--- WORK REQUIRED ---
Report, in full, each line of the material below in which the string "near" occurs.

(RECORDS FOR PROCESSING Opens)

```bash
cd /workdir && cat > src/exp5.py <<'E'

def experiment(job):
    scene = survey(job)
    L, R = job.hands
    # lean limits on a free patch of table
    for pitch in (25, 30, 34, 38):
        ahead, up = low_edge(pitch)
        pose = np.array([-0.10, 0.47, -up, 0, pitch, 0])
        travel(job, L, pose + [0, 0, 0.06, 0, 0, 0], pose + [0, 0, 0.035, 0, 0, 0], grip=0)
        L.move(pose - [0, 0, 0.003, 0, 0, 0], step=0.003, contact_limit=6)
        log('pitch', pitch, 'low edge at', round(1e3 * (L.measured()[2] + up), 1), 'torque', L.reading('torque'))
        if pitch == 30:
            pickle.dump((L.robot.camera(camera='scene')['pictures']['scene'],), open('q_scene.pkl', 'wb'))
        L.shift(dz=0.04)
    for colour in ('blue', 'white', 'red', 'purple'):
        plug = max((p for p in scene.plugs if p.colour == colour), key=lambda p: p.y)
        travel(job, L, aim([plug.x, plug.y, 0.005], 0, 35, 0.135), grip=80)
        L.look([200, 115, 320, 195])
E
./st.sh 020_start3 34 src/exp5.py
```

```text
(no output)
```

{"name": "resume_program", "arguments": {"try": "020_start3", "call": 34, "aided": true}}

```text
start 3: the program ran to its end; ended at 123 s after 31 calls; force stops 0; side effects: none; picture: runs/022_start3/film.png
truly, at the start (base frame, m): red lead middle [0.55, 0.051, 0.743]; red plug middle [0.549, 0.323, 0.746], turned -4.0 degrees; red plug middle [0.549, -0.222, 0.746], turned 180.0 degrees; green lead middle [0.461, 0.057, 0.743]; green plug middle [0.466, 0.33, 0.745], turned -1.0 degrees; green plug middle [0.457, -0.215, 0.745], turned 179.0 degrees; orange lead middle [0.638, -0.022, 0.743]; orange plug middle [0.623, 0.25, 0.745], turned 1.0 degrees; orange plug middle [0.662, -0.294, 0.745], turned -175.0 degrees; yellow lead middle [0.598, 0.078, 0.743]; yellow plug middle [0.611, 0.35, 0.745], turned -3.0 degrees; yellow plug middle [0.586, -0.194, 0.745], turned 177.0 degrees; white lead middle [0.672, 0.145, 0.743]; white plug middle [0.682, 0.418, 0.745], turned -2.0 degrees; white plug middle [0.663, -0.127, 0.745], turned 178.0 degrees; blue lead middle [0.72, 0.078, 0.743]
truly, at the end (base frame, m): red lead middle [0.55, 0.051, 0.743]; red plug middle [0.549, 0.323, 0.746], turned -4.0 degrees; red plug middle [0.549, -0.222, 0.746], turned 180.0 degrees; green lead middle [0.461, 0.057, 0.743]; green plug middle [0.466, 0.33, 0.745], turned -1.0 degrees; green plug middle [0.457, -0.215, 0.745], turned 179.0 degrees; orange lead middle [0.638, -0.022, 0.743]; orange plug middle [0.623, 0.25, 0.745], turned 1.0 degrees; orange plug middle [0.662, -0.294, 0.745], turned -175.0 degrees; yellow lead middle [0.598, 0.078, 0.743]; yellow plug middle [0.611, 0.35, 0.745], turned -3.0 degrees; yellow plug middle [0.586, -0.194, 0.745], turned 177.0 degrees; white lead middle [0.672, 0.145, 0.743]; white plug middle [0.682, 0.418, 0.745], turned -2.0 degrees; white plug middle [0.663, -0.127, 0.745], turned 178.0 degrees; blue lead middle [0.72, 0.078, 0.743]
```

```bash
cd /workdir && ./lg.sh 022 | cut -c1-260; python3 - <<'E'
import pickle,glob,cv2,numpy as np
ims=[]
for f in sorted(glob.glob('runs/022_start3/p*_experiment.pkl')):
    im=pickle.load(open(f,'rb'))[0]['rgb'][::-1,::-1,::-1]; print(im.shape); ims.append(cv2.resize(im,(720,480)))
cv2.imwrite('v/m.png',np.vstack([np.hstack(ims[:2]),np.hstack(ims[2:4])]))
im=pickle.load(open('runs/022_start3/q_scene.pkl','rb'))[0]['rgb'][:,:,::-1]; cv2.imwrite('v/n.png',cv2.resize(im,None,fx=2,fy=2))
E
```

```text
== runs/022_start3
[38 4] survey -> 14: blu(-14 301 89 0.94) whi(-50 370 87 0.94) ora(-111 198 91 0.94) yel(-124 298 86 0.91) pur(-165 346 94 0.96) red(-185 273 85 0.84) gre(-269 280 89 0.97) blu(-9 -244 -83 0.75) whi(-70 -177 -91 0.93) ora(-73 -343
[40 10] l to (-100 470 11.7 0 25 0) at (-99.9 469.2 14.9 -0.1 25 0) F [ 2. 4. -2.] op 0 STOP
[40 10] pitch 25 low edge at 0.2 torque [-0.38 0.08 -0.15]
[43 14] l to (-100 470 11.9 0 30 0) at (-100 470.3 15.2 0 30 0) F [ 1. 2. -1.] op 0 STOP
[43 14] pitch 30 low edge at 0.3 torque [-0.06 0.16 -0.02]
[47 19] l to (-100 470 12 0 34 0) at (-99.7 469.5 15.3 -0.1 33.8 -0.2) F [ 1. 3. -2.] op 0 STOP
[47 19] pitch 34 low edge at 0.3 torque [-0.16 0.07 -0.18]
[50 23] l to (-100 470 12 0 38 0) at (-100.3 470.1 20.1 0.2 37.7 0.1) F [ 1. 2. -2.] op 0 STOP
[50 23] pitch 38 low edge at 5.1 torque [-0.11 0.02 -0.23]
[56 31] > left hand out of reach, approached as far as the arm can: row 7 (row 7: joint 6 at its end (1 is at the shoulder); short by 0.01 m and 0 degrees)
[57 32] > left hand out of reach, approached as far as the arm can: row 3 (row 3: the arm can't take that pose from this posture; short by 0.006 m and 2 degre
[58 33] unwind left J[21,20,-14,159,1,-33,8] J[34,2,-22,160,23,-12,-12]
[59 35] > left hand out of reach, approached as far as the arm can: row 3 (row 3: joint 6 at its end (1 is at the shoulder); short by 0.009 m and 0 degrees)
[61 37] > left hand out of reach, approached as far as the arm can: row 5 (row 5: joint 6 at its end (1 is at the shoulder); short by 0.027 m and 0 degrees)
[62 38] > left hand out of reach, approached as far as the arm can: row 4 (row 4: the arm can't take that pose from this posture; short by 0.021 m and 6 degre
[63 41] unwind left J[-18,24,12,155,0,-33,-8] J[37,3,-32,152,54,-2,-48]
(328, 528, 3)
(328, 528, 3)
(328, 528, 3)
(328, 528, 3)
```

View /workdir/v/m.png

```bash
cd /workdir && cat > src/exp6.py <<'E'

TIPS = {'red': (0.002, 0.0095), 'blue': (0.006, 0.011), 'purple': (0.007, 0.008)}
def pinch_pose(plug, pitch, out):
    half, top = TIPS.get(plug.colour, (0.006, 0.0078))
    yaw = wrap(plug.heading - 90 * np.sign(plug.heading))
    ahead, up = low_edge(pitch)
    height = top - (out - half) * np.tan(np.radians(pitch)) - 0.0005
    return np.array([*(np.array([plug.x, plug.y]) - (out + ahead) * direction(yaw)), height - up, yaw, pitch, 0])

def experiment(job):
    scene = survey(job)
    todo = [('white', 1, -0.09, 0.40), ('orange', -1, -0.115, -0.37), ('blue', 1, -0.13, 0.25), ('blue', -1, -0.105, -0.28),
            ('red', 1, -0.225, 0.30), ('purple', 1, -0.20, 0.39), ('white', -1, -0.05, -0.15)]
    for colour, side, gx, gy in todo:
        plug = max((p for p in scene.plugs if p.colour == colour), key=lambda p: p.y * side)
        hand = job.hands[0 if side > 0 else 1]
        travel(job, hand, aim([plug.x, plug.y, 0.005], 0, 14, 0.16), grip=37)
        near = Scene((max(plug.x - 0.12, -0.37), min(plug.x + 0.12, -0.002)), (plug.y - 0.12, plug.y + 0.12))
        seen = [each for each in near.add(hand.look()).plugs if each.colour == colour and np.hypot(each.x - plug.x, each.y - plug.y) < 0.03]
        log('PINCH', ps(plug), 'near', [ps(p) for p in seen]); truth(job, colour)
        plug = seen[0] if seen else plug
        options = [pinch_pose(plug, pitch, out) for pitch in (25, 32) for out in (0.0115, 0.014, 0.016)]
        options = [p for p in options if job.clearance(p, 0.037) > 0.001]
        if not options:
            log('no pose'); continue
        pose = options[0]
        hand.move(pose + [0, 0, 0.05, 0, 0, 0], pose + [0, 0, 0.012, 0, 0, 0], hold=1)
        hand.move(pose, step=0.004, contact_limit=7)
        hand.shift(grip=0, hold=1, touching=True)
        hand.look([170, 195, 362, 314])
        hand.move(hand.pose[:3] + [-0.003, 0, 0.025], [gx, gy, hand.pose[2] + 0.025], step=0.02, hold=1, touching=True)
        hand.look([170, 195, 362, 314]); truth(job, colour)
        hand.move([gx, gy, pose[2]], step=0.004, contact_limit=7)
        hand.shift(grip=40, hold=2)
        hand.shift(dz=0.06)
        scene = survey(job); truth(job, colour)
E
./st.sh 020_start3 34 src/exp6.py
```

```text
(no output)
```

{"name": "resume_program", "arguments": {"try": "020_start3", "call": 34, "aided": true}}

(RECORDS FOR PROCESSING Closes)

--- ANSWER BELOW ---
        near = Scene((max(plug.x - 0.12, -0.37), min(plug.x + 0.12, -0.002)), (plug.y - 0.12, plug.y + 0.12))
        seen = [each for each in near.add(hand.look()).plugs if each.colour == colour and np.hypot(each.x - plug.x, each.y - plug.y) < 0.03]
        log('PINCH', ps(plug), 'near', [ps(p) for p in seen]); truth(job, colour)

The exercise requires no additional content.